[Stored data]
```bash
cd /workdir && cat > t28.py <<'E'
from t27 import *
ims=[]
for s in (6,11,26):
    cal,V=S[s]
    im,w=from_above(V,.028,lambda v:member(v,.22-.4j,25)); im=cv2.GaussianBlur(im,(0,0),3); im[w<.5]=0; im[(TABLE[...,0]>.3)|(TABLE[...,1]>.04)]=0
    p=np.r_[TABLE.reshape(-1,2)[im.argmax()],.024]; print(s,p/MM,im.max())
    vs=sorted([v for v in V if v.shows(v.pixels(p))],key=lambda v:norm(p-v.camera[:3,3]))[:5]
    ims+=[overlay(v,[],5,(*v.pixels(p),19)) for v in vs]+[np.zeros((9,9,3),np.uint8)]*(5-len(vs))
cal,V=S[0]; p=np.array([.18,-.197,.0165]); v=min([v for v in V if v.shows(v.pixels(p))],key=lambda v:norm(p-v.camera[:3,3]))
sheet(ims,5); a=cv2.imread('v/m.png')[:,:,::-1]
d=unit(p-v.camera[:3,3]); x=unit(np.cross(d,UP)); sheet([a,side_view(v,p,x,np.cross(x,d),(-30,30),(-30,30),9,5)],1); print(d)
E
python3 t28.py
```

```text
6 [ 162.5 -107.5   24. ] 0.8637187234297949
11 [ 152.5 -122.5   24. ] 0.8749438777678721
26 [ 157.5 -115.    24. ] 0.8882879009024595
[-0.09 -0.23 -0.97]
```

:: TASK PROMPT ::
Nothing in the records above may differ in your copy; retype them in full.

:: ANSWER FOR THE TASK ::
```bash
cd /workdir && cat > t28.py <<'E'
from t27 import *
ims=[]
for s in (6,11,26):
    cal,V=S[s]
    im,w=from_above(V,.028,lambda v:member(v,.22-.4j,25)); im=cv2.GaussianBlur(im,(0,0),3); im[w<.5]=0; im[(TABLE[...,0]>.3)|(TABLE[...,1]>.04)]=0
    p=np.r_[TABLE.reshape(-1,2)[im.argmax()],.024]; print(s,p/MM,im.max())
    vs=sorted([v for v in V if v.shows(v.pixels(p))],key=lambda v:norm(p-v.camera[:3,3]))[:5]
    ims+=[overlay(v,[],5,(*v.pixels(p),19)) for v in vs]+[np.zeros((9,9,3),np.uint8)]*(5-len(vs))
cal,V=S[0]; p=np.array([.18,-.197,.0165]); v=min([v for v in V if v.shows(v.pixels(p))],key=lambda v:norm(p-v.camera[:3,3]))
sheet(ims,5); a=cv2.imread('v/m.png')[:,:,::-1]
d=unit(p-v.camera[:3,3]); x=unit(np.cross(d,UP)); sheet([a,side_view(v,p,x,np.cross(x,d),(-30,30),(-30,30),9,5)],1); print(d)
E
python3 t28.py
```

```text
6 [ 162.5 -107.5   24. ] 0.8637187234297949
11 [ 152.5 -122.5   24. ] 0.8749438777678721
26 [ 157.5 -115.    24. ] 0.8882879009024595
[-0.09 -0.23 -0.97]
```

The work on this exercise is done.